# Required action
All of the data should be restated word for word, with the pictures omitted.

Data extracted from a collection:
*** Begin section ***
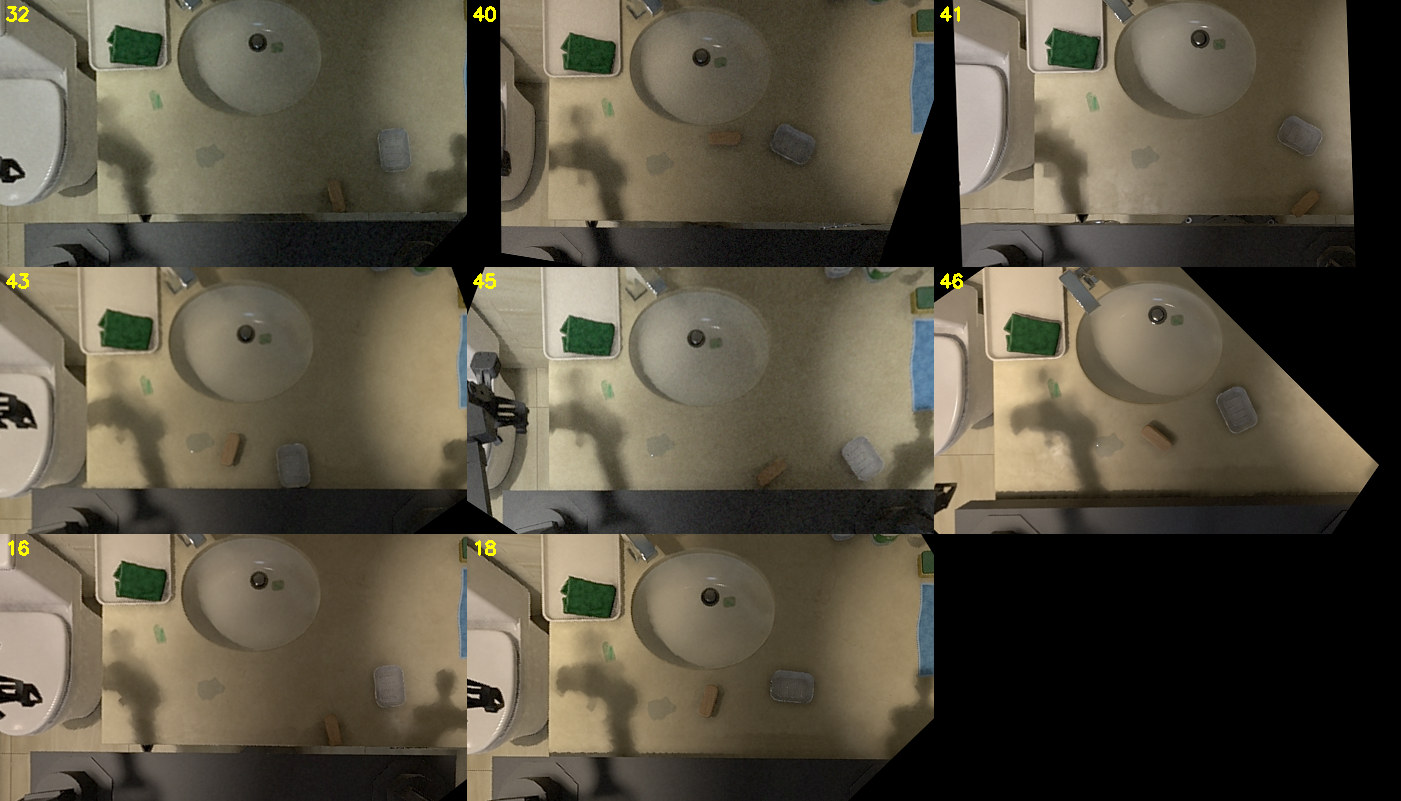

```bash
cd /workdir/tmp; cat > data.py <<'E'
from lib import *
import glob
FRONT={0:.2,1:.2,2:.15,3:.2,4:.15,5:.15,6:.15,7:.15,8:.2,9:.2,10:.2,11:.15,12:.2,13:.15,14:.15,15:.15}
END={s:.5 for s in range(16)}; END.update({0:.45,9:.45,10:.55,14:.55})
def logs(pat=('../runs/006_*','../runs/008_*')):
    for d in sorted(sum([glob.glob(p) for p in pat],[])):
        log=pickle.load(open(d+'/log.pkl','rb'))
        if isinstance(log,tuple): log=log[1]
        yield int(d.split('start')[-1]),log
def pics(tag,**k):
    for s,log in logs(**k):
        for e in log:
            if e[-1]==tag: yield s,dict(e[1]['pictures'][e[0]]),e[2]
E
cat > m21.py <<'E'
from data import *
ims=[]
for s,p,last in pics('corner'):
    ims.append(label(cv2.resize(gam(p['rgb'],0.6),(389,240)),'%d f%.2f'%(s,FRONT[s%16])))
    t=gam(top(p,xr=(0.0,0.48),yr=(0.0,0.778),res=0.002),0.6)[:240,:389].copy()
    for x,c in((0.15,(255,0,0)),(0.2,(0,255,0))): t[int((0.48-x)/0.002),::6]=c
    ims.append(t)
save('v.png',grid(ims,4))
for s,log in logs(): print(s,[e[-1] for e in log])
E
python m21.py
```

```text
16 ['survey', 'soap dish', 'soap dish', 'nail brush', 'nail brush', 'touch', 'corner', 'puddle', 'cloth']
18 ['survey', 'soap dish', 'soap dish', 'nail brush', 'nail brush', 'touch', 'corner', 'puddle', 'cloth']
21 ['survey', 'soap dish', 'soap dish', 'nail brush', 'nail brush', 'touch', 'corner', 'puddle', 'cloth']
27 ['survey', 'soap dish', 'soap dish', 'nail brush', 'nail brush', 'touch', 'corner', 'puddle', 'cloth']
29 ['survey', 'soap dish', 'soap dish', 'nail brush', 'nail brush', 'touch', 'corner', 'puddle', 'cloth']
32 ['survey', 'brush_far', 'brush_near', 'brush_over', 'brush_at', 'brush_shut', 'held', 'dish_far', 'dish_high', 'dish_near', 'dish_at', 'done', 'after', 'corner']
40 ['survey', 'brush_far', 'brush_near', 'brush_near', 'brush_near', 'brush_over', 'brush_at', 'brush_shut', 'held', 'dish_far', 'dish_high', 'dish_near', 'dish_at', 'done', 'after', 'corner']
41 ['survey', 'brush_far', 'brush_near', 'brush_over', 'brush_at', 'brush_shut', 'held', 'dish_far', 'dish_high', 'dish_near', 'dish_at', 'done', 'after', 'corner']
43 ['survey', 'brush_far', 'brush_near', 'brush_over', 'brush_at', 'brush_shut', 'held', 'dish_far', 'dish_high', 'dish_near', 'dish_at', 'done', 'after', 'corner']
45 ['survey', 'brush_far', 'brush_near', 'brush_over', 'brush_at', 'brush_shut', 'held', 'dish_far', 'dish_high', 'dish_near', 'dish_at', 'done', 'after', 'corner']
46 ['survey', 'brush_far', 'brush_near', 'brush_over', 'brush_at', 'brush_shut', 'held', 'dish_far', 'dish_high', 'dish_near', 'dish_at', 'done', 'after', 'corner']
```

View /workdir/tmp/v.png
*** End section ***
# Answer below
```bash
cd /workdir/tmp; cat > data.py <<'E'
from lib import *
import glob
FRONT={0:.2,1:.2,2:.15,3:.2,4:.15,5:.15,6:.15,7:.15,8:.2,9:.2,10:.2,11:.15,12:.2,13:.15,14:.15,15:.15}
END={s:.5 for s in range(16)}; END.update({0:.45,9:.45,10:.55,14:.55})
def logs(pat=('../runs/006_*','../runs/008_*')):
    for d in sorted(sum([glob.glob(p) for p in pat],[])):
        log=pickle.load(open(d+'/log.pkl','rb'))
        if isinstance(log,tuple): log=log[1]
        yield int(d.split('start')[-1]),log
def pics(tag,**k):
    for s,log in logs(**k):
        for e in log:
            if e[-1]==tag: yield s,dict(e[1]['pictures'][e[0]]),e[2]
E
cat > m21.py <<'E'
from data import *
ims=[]
for s,p,last in pics('corner'):
    ims.append(label(cv2.resize(gam(p['rgb'],0.6),(389,240)),'%d f%.2f'%(s,FRONT[s%16])))
    t=gam(top(p,xr=(0.0,0.48),yr=(0.0,0.778),res=0.002),0.6)[:240,:389].copy()
    for x,c in((0.15,(255,0,0)),(0.2,(0,255,0))): t[int((0.48-x)/0.002),::6]=c
    ims.append(t)
save('v.png',grid(ims,4))
for s,log in logs(): print(s,[e[-1] for e in log])
E
python m21.py
```

```text
16 ['survey', 'soap dish', 'soap dish', 'nail brush', 'nail brush', 'touch', 'corner', 'puddle', 'cloth']
18 ['survey', 'soap dish', 'soap dish', 'nail brush', 'nail brush', 'touch', 'corner', 'puddle', 'cloth']
21 ['survey', 'soap dish', 'soap dish', 'nail brush', 'nail brush', 'touch', 'corner', 'puddle', 'cloth']
27 ['survey', 'soap dish', 'soap dish', 'nail brush', 'nail brush', 'touch', 'corner', 'puddle', 'cloth']
29 ['survey', 'soap dish', 'soap dish', 'nail brush', 'nail brush', 'touch', 'corner', 'puddle', 'cloth']
32 ['survey', 'brush_far', 'brush_near', 'brush_over', 'brush_at', 'brush_shut', 'held', 'dish_far', 'dish_high', 'dish_near', 'dish_at', 'done', 'after', 'corner']
40 ['survey', 'brush_far', 'brush_near', 'brush_near', 'brush_near', 'brush_over', 'brush_at', 'brush_shut', 'held', 'dish_far', 'dish_high', 'dish_near', 'dish_at', 'done', 'after', 'corner']
41 ['survey', 'brush_far', 'brush_near', 'brush_over', 'brush_at', 'brush_shut', 'held', 'dish_far', 'dish_high', 'dish_near', 'dish_at', 'done', 'after', 'corner']
43 ['survey', 'brush_far', 'brush_near', 'brush_over', 'brush_at', 'brush_shut', 'held', 'dish_far', 'dish_high', 'dish_near', 'dish_at', 'done', 'after', 'corner']
45 ['survey', 'brush_far', 'brush_near', 'brush_over', 'brush_at', 'brush_shut', 'held', 'dish_far', 'dish_high', 'dish_near', 'dish_at', 'done', 'after', 'corner']
46 ['survey', 'brush_far', 'brush_near', 'brush_over', 'brush_at', 'brush_shut', 'held', 'dish_far', 'dish_high', 'dish_near', 'dish_at', 'done', 'after', 'corner']
```

View /workdir/tmp/v.png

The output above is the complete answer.